Старцы удалились и вскоре, как под конвоем, привели Шахну.

— Спасибо за Петю, — сказал Ратмир Павлович. — Жена моя… Анастасия Сергеевна все мне рассказала.

Рабби Акива и рабби Элиагу кивали головами, и в душе у них благодарность сменялась смутными и дурными подозрениями. С одной стороны, учителя превозносили господа за то, что он заставил прийти с благодарностью не какого-нибудь городового или околоточного, а самого начальника виленского жандармского управления, и как могли наперебой хвалили своего ученика:

— А как он по-русски говорит!.. Прямо как царь, — частил простодушный рабби Элиагу. — То есть лучше царя никто не говорит, но…

— У него не голова, а улей, в который пчелы каждый день несут взятки знаний.

С другой стороны, рабби Акива и рабби Элиагу просили господа, чтобы не жандармы благодарили их за воспитание…

— Надеюсь, недюжинные способности вашего ученика получат надлежащее применение, и он своими знаниями послужит обществу, — Князев пожал Шахне руку и откланялся.

Подавленный, сбитый с толку жандармской похвалой, Шахна вернулся в свою келью, лег, попытался уснуть, но сон не шел. Он ворочался до самого утра, и только, когда рассвело, смежил веки.

Ему снилось, будто он стоит у кивота в Большой виленской синагоге, в наручниках, не в силах пошевелить руками, отогнать теленка, который смачно жует край молитвенного покрывала. Жует, жует, и вот уже талеса нет, вот уже теленок принимается за Шахнину сорочку, за исподнее; изжевано и оно, а теленок все причмокивает языком, вгрызается в его тело, и Шахна кричит, просит о помощи, но богомольцы виновато улыбаются, мол, прости — сами в наручниках.
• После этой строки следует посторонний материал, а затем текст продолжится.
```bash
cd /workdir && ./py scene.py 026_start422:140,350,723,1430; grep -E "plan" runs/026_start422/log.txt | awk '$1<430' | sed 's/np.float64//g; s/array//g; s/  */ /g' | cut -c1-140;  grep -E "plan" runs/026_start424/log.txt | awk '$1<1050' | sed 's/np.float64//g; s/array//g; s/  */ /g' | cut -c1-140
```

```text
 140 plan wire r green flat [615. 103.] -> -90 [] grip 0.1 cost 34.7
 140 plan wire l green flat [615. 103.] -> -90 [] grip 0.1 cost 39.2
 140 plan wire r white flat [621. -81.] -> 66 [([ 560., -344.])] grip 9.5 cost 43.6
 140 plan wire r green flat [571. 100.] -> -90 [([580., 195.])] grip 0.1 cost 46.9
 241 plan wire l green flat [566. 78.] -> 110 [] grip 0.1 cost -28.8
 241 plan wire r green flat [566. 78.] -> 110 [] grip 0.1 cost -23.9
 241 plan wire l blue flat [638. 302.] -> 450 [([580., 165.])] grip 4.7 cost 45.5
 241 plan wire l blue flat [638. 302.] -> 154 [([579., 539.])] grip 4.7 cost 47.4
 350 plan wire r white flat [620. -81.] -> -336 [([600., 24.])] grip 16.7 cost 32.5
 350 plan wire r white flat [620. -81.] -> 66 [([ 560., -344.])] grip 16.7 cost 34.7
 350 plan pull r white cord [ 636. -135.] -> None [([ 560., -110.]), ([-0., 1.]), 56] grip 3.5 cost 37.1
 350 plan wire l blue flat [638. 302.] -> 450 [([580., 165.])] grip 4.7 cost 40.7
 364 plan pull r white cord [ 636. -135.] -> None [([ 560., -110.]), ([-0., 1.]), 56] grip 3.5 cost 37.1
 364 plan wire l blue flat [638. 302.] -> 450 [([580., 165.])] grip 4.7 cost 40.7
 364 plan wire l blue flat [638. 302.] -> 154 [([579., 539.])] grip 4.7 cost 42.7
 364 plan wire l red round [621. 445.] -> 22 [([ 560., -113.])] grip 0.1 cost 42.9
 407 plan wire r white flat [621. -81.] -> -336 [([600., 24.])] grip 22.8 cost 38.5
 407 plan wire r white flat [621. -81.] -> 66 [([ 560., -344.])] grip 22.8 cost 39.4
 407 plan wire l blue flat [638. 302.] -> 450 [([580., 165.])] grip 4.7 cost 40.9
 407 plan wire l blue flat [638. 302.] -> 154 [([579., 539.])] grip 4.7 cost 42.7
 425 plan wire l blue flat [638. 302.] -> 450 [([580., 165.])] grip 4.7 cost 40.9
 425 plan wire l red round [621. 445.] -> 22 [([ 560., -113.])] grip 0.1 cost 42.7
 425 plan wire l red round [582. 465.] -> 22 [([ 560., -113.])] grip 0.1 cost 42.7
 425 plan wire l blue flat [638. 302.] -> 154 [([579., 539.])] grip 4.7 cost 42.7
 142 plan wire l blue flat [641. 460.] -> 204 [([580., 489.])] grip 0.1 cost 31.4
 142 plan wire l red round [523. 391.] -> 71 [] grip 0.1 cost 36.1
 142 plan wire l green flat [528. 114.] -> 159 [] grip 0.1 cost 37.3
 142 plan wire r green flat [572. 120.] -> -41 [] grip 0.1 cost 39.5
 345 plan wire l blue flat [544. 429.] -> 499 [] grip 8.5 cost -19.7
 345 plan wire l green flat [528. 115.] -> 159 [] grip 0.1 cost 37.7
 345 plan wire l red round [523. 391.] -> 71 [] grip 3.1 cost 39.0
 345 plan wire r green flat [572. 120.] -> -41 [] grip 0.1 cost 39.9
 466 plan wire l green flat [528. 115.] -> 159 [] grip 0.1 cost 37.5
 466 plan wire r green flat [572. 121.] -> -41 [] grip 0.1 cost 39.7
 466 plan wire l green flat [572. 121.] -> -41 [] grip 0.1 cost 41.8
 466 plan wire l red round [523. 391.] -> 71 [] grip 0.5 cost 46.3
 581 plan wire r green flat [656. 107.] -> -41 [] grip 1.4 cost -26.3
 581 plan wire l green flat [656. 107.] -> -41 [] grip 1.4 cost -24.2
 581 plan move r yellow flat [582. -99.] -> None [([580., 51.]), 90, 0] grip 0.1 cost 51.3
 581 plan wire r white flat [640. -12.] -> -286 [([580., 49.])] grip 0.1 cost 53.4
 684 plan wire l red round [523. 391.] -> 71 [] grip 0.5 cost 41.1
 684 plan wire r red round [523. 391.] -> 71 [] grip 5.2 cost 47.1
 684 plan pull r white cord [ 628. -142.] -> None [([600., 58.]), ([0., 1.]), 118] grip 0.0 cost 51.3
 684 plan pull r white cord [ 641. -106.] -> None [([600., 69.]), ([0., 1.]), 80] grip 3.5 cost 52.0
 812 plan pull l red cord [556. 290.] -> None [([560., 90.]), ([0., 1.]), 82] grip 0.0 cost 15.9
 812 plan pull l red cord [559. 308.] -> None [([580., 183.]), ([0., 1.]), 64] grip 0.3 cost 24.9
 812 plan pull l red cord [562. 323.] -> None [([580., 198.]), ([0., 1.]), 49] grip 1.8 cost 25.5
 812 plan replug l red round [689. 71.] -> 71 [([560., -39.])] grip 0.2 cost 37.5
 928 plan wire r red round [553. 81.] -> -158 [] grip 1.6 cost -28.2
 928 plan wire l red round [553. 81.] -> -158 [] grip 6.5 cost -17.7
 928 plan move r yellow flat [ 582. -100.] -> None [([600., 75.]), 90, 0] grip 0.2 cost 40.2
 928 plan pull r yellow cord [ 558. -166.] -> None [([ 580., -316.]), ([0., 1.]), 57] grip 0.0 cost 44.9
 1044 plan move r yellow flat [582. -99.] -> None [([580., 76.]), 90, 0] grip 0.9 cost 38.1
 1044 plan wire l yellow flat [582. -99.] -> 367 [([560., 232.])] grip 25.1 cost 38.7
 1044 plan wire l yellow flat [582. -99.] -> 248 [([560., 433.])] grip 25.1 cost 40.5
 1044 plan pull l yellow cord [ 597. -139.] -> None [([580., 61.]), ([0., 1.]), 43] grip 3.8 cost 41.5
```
И впрямь вся синагога звенит кандалами, рабби Элиагу, рабби Акива, висельник Беньямин Иткес, даже теленок, и тот прикован к нему цепью; цепь звякает, заглушая хор певчих.

И вдруг в молельню на белом коне влетает полковник Ратмир Павлович Князев с саблей наголо. Взмах саблей, и перерублены наручники, еще взмах, и покатилась на щербатый пол голова теленка. Шахна вглядывается в нее — господи, да ведь это не телячья голова, а волосатый шар Беньямина Иткеса, получеловека-полуовна с волдырями вместо глаз.

Перед рош-гашоно — еврейским новым годом — Шахна ушел из училища.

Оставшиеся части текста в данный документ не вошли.